À ce stade, en matière d’allocation d’actifs, l’enjeu majeur est de préserver la performance issue du mode « risk on » et notamment sur les classes d’actifs peu liquides. Prendre en compte le risque macro tout en ne se privant pas de rendement, et en préservant la liquidité du portefeuille s’avère essentiel. Autrement dit, comme dans toutes les périodes difficiles, le triptyque rendement – risque – liquidité redevient majeur.
• Si le prochain choc de marché est un choc de croissance, il se traduira par une remontée des taux longs et un resserrement des spreads de crédit en cas de reprise économique, ou alors par une nouvelle baisse des taux longs et un élargissement des spreads en cas de confirmation de la déflation. Dans le premier cas de figure, la liquidité demeurera sur le crédit et les obligations souveraines… dans le second cas de figure, la liquidité disparaîtra sur ces actifs et détenir des actions en lieu et place du crédit a du sens. Les premières sont toujours liquides, ce qui n’est pas le cas du crédit (souverains périphériques et obligations d’entreprises).
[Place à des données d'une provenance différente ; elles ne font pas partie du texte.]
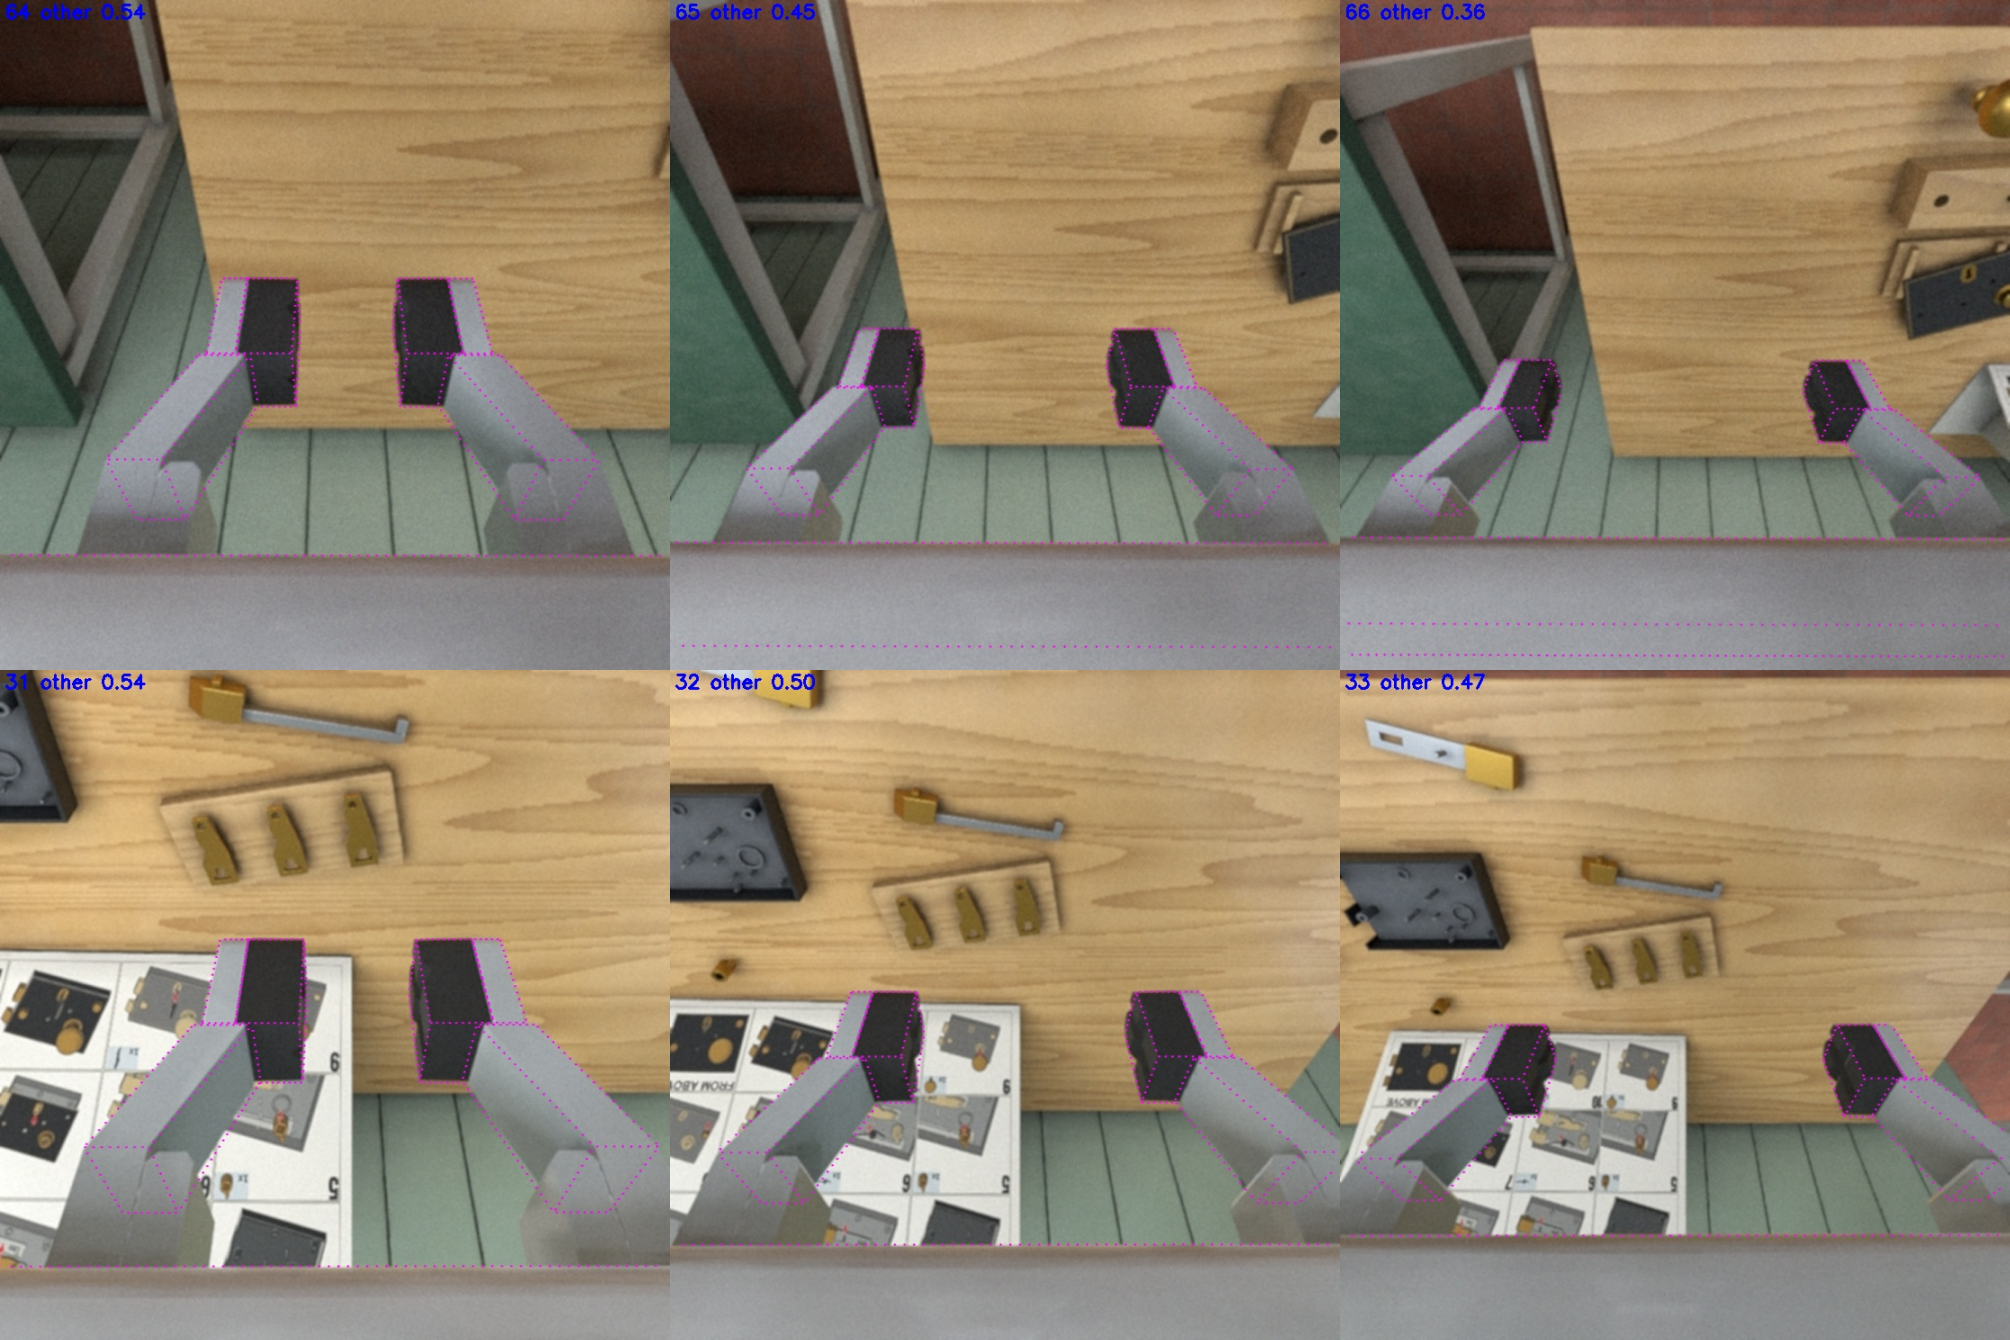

•Si le choc provient d’une nouvelle crise de dette, le risque est encore plus grand. Les obligations d’entreprises et la dette souveraine périphérique perdront sans doute toute liquidité, y compris très vraisemblablement la dette italienne (qui bénéficie d’une forte surpondération dans bon nombre de portefeuilles).
Autrement dit, l’enjeu majeur de ces prochaines semaines / mois redevient la capacité à rendre ou à laisser liquides les portefeuilles tout en continuant de bénéficier de l’abondante liquidité tant qu’elle porte les marchés financiers, et notamment les classes d’actifs risqués.